Chai Li lalu menceritakan secara panjang lebar dan jelas akan semua peristiwa yang terjadi dalam tulisannya, ia ia menceritakan betapa ia menggigit putus lidahnya sendiri dalam usahanya membunuh diri daripada terjatuh ke dalam cengkeraman Suma Kiang yang hendak memperkosanya, Han Lin bangkit dari duduknya, berdiri tegak dan mengepalkan kedua tangannya
"Aku akan belajar silat sampai kelak dapat membunuh Suma Kiang yang jahat itu. Sekarang aku mengerti mengapa sering aku bermimpi melihat ibu mengletak dengan muka berlepotan darah. kiranya ibu berusaha membunuh diri dengan menggigit putus lidah ibu sendiri."

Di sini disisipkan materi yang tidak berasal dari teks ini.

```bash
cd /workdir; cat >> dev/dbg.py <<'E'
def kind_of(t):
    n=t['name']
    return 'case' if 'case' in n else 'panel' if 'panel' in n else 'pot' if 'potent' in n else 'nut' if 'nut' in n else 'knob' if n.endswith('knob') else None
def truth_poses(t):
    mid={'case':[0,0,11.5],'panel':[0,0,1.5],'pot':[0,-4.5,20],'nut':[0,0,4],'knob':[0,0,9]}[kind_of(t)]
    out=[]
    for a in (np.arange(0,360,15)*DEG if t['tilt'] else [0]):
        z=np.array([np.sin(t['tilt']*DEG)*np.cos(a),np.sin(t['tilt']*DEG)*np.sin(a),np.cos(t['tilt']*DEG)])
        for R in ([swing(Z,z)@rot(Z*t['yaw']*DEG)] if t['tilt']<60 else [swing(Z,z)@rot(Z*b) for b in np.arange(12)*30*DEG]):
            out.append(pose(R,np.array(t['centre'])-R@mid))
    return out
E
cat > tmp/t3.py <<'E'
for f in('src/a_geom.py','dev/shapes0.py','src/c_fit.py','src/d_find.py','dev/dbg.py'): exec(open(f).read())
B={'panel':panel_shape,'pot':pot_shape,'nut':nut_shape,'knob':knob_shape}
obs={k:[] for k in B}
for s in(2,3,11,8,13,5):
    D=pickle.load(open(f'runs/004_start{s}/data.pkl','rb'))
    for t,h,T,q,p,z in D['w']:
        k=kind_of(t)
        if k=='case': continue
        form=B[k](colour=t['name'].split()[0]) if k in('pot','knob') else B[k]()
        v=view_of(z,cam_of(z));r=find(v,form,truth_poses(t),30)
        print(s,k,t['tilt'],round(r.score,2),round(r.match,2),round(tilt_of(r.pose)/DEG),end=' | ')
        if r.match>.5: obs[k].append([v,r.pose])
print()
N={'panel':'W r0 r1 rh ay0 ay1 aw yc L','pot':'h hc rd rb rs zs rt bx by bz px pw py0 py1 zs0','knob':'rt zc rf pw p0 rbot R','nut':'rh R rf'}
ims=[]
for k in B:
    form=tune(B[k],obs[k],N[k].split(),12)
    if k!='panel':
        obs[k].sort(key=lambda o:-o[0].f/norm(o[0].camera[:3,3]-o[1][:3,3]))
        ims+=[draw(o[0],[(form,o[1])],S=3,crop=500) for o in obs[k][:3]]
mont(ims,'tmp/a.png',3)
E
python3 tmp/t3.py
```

Chai Li merangkul puteranya, menciumnya lalu menulis lagi di atas kertas putih.
"Pada saat nyawa kita terancam bahaya maut di tangan Suma Kiang itu muncul ketiga orang gurumu, yaitu Gobi Sam-sian. Mereka berhasil mengusir Suma Kiang dan menyelamatkan kita."
"Akan tetapi pada waktu itu, kenapa ibu tidak mengajak aku kembali ke kampungan Mongol?"
Chai Li menulis.
"Kita sudah dibawa jauh sekali oleh Suma Kiang. Aku sudah putus asa dan kecewa. Ternyata bangsaku tidak dapat dan telah gagal melindungi kita dari tangan orang jahat. Maka aku menyatakan kepada Gobi Sam-sian untuk merantau ke selatan dan mohon agar dia suka menjadi gurumu agar kelak dapat mencari ayahmu dan dapat membalas dendam kepada Suma Kiang dan yang mengutusnya. Gobi Sam-sian menerimanya dan demikianlah, mereka yang membawa dan mengatur sehingga kita dapat tinggal di rumah Bibi Cu ini."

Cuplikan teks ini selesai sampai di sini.